Je répondrai à certaines questions de manière générale. J'aurai plus de difficulté à traiter celles portant spécifiquement sur la France qui ne constitue pas ma spécialité.
S'agissant des politiques de soutien, nous estimons que les mesures mises en place, y compris en France, étaient appropriées au moment où la crise s'est déclarée. Si nous préconisons aujourd'hui de cibler, la question n'est pourtant pas si simple : qui doit-on cibler ? Les bas revenus ? Si on vise les coûts de l'énergie, une typologie de ménages peut se dessiner, mais c'est moins évident pour le transport, puisque d'autres types de ménages peuvent apparaître, notamment en zone péri-urbaine et rurale. Nous sommes justement en train de réaliser un rapport exhaustif référençant toutes les mesures de soutien et mettant en exergue des études de cas dans différents pays. Ce rapport sera probablement publié au moment de notre prochain point de prévisions économiques.
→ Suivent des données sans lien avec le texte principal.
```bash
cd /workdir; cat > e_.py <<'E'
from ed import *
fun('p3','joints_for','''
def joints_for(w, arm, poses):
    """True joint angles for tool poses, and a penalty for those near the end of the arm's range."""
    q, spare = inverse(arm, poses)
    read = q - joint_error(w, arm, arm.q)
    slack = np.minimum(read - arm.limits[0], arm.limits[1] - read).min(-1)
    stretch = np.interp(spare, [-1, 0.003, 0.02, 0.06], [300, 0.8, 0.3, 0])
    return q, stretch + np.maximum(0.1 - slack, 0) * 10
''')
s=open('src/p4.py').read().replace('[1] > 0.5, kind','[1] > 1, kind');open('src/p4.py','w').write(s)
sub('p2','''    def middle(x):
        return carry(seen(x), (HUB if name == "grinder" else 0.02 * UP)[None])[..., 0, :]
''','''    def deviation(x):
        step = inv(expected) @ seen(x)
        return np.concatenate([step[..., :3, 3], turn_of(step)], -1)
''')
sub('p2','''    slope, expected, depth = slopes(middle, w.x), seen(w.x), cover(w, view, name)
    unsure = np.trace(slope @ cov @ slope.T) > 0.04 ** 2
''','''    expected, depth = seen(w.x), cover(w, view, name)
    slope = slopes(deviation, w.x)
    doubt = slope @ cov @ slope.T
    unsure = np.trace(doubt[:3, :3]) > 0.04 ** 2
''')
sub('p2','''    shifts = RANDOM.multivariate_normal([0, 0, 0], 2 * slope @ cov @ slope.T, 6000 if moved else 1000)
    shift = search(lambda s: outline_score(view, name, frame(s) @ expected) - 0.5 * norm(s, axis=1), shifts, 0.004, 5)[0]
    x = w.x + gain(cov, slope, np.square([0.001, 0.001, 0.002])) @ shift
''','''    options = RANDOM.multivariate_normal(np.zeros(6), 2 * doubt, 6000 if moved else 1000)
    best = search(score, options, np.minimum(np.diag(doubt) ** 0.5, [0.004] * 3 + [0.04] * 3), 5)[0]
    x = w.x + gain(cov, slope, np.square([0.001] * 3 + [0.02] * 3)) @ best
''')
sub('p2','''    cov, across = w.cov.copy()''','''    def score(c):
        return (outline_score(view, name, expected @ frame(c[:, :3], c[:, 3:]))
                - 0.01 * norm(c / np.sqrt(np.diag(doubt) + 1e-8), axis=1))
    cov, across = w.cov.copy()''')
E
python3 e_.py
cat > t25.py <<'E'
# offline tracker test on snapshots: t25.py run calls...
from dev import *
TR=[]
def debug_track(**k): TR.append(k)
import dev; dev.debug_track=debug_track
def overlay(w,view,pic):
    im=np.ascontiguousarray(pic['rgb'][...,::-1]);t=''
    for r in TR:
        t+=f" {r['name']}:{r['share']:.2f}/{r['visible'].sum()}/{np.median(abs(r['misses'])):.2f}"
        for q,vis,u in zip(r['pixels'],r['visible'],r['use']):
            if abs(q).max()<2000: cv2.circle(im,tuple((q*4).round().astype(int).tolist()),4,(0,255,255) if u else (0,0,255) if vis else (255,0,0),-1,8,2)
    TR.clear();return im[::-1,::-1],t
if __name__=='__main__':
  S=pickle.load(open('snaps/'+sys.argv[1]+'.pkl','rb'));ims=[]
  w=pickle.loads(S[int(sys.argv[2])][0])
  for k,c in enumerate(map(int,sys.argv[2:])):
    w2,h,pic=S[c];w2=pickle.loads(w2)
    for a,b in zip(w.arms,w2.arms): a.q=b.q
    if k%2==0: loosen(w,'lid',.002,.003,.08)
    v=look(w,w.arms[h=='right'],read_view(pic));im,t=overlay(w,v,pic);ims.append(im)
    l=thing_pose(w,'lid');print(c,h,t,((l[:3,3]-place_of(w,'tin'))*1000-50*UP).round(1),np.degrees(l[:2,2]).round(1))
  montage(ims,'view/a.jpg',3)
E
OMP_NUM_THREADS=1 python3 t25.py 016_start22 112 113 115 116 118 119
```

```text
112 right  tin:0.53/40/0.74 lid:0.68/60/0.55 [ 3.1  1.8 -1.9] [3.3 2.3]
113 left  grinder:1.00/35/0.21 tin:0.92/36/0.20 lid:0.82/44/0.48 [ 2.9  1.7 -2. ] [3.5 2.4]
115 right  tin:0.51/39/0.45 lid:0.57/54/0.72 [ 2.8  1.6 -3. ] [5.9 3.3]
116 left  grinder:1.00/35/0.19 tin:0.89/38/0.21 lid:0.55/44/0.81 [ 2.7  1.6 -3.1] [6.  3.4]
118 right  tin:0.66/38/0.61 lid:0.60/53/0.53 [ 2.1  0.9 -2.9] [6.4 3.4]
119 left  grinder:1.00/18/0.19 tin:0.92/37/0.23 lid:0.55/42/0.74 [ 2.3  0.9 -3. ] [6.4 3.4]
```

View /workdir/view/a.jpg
Le ciblage se lit selon deux facteurs. Premièrement, le coût fiscal et budgétaire, la France se situant à cet égard dans la fourchette haute, soit 4 à 4,5 % du PIB pour les mesures de 2022 et 2023, ce qui représente le double de la moyenne des pays de l'OCDE. Néanmoins, ce niveau reste comparable à celui des pays européens qui ont été le plus lourdement affectés. De plus, nous allons tenter d'améliorer des outils numériques visant à identifier les catégories de ménages les plus impactées. Deuxièmement, freiner la hausse des coûts de l'énergie, et notamment celle des énergies fossiles, brouille quelque peu le message envoyé pour la transition écologique. Ainsi, en Allemagne, les mesures compensatoires en direction des entreprises ont été réalisées sur seulement 80 % de la consommation moyenne des années précédentes, ce qui a poussé les ménages et les entreprises à réduire leur consommation énergétique. Cette démarche a contribué en définitive à la situation favorable que nous connaissons en matière énergétique.
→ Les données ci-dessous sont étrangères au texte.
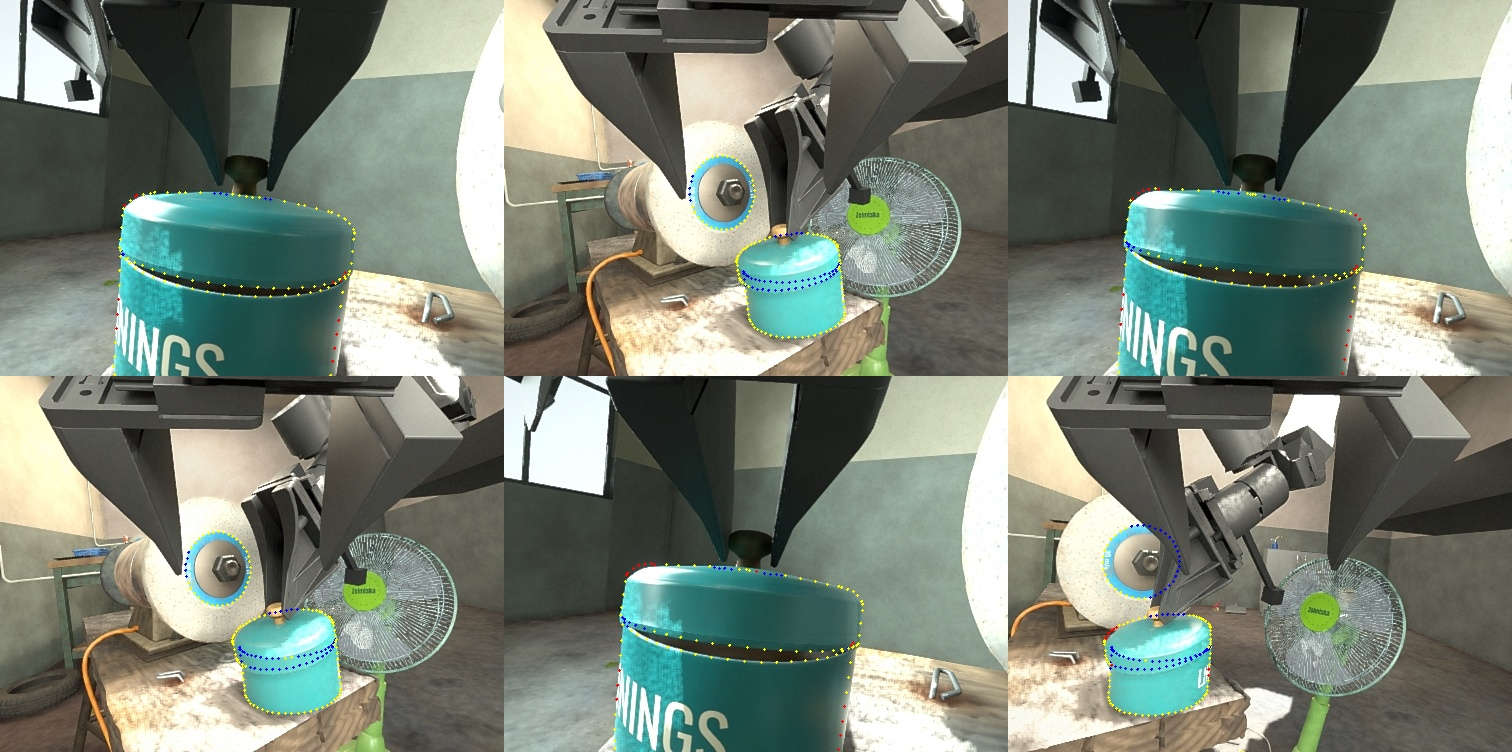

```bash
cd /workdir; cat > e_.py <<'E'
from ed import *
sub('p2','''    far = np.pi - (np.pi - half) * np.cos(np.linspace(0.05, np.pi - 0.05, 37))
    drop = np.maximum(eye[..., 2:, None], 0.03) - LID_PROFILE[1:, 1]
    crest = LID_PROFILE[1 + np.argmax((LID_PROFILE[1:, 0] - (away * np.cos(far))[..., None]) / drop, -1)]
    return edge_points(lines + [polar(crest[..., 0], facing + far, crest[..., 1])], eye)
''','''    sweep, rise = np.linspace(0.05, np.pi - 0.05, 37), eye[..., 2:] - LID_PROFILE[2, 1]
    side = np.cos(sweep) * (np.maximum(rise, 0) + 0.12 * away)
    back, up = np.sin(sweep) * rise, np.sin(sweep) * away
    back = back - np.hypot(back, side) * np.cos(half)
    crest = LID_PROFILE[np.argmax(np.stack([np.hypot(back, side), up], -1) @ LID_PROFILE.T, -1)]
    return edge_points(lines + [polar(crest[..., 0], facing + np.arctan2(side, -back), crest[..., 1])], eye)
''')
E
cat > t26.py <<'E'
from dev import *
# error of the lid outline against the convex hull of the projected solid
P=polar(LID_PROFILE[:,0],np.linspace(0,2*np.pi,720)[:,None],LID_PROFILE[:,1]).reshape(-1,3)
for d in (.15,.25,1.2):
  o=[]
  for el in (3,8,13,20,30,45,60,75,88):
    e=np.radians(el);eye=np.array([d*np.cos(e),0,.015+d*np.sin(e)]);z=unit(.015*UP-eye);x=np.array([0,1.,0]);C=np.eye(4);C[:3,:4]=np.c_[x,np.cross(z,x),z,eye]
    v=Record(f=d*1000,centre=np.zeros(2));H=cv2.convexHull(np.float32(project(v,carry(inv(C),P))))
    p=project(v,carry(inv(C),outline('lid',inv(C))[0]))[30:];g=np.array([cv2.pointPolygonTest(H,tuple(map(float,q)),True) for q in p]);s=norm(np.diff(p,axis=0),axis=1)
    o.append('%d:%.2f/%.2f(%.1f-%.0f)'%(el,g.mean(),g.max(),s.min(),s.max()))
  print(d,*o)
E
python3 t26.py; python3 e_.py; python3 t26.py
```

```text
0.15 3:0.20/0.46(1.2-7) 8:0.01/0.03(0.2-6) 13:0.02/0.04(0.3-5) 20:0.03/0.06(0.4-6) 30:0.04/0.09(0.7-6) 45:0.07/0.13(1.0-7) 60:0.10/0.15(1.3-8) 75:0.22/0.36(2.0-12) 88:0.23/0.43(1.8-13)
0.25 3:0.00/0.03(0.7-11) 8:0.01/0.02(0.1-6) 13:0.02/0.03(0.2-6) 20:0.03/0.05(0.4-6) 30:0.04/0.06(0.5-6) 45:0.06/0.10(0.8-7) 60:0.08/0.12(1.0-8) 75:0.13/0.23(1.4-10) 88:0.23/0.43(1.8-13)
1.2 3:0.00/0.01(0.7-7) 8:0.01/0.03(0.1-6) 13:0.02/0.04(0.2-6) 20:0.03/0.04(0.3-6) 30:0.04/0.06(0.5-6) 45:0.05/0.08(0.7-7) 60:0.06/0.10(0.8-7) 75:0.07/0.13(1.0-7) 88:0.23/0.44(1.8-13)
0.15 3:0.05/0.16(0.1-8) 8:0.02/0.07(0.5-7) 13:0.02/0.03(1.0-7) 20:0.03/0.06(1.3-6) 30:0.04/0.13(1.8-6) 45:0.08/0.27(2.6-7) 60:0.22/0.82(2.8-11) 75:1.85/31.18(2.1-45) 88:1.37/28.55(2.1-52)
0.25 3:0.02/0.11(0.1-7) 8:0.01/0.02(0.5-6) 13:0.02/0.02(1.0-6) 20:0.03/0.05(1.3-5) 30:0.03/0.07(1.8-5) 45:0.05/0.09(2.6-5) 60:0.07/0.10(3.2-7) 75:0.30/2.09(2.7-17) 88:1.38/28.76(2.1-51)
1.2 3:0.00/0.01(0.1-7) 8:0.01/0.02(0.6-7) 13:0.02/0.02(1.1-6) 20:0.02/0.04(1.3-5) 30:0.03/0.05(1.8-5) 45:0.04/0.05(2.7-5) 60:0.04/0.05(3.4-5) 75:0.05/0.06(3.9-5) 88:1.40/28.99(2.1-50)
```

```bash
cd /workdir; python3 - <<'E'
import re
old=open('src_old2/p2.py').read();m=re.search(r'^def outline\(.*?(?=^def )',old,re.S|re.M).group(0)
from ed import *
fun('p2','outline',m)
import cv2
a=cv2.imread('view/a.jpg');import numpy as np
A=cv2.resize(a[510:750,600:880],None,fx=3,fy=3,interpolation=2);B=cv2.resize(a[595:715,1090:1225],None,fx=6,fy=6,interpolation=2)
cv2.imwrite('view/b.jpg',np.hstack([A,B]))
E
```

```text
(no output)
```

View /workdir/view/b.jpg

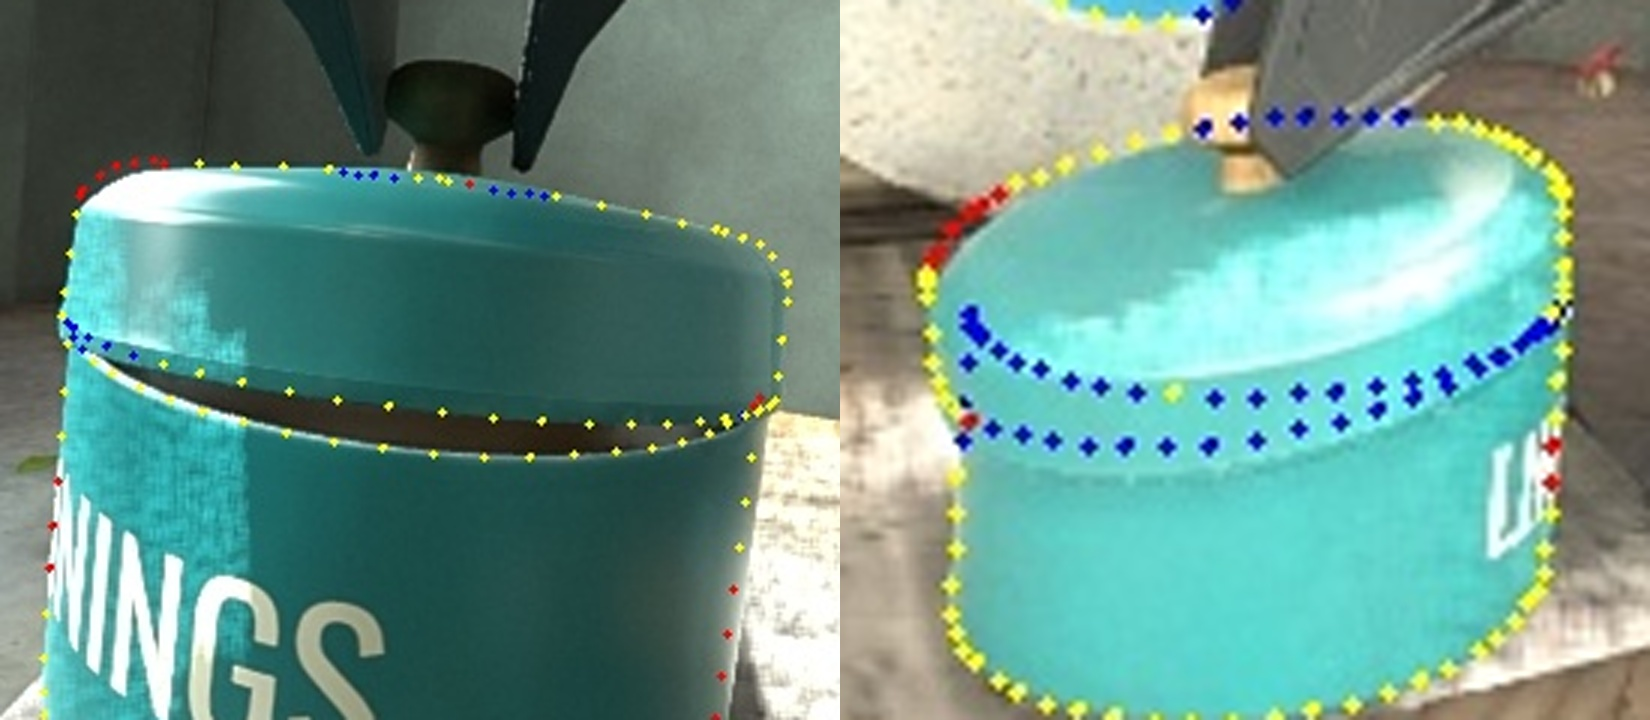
Il serait erroné de dire que les salaires ont contribué à l'inflation, puisque c'est l'explosion du coût de l'énergie qui a été le premier facteur inflationniste. Néanmoins, les coûts unitaires du travail et ceux du capital ont contribué d'une certaine manière à renforcer l'inflation, les marges de profit ayant augmenté. On peut espérer que, comme c'est le cas généralement, les hausses de salaire fassent suite au rétablissement des marges.
Il faut néanmoins garder à l'esprit qu'un choc a eu lieu : un choc d'offre pour les petites et moyennes entreprises, et un choc de revenu, car la France reste dépendante des pays étrangers pour une bonne partie de son énergie. Or ce choc doit être absorbé quelque part. Comment ? Il faut garder un œil sur la productivité, qui peut amener une augmentation des salaires plus pérennes. Néanmoins, si nos rapports ont suggéré que nous pointions le risque d'une boucle prix-salaires, je pense que ce risque est beaucoup moins important aujourd'hui.
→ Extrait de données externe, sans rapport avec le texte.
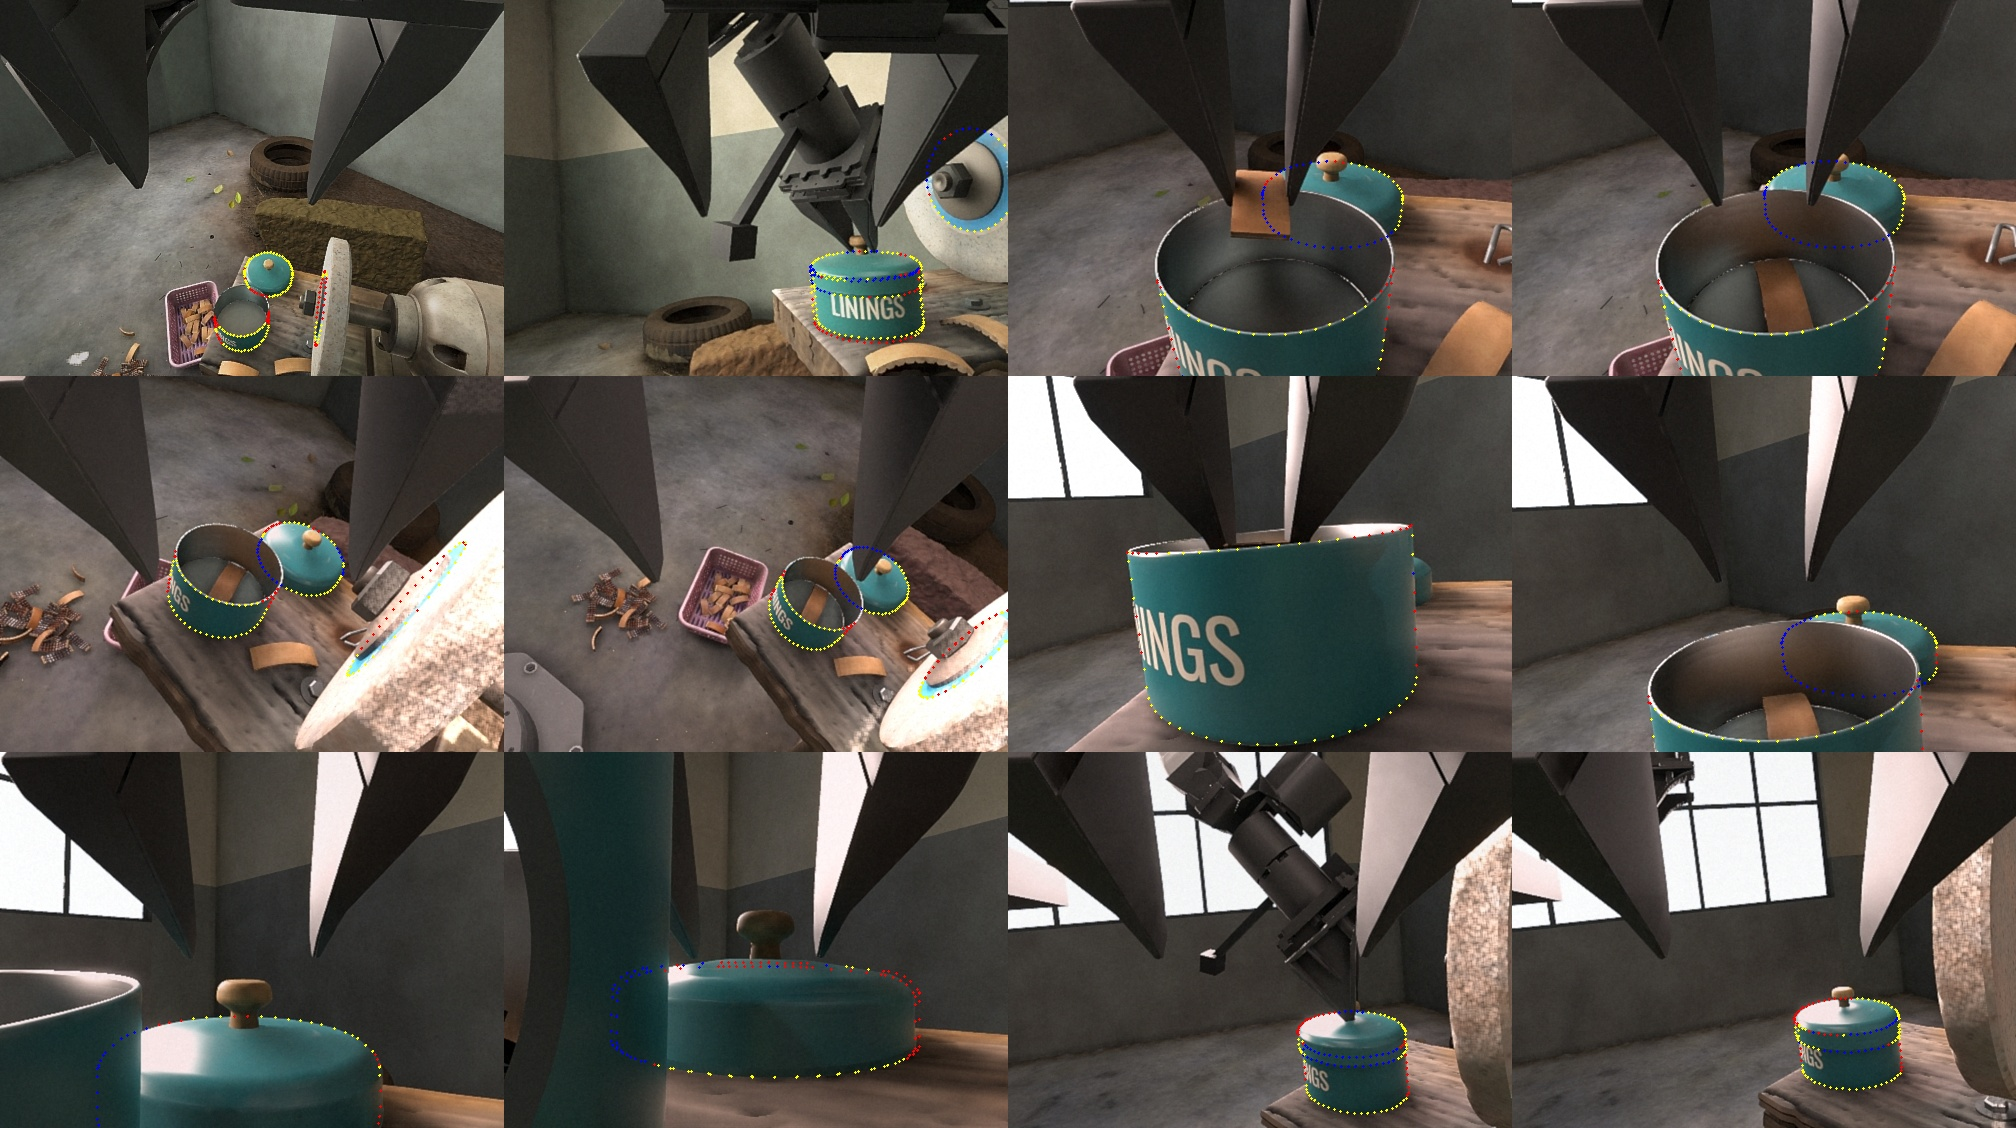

Quant à la question des taux d'intérêt, il est certain que ceux-ci ont un impact sur la demande, mais l'inflation aussi. J'estime donc que, s'il n'est peut-être pas nécessaire d'aller encore plus loin sur les taux d'intérêt, les diminuer dès aujourd'hui, comme si une page s'était tournée, serait un peu prématuré. Nous risquerions de devoir ensuite à nouveau les rehausser pour réduire les salaires.
Je vous remercie de rappeler que l'OCDE examine les enjeux bien au-delà du PIB, même si nous n'y procédons peut-être pas assez souvent. Ces enjeux importants de santé ou d'éducation ne sont pas suffisamment pris en compte dans le PIB. Nous menons un travail pour mieux intégrer dans les mesures des comptes nationaux des facteurs de distribution de revenus et de stock environnemental, mais cela prend du temps. Nous avons développé entre temps un ensemble d'indicateurs de bien-être qui sont utilisés dans beaucoup d'études. Néanmoins, je retiens qu'il faudrait effectivement plus souvent rappeler ces dimensions, qui plus est dans un contexte de transition environnementale et d'inclusion.
Existe-t-il un risque de course aux subventions ? Je pense que oui. Si certaines sont nécessaires pour développer des technologies vertes, une course désordonnée est à craindre à l'échelle internationale. Néanmoins, l'Europe a un réel intérêt à développer l'innovation et l'entrepreneuriat. D'ailleurs, l'une des principales entreprises ayant développé les semi-conducteurs très avancés est néerlandaise, donc européenne. Favoriser un écosystème favorable à l'innovation est en définitive fondamental, car toute mesure permettant de soutenir la productivité et l'emploi, et donc l'offre globalisée, contribue à réduire l'inflation.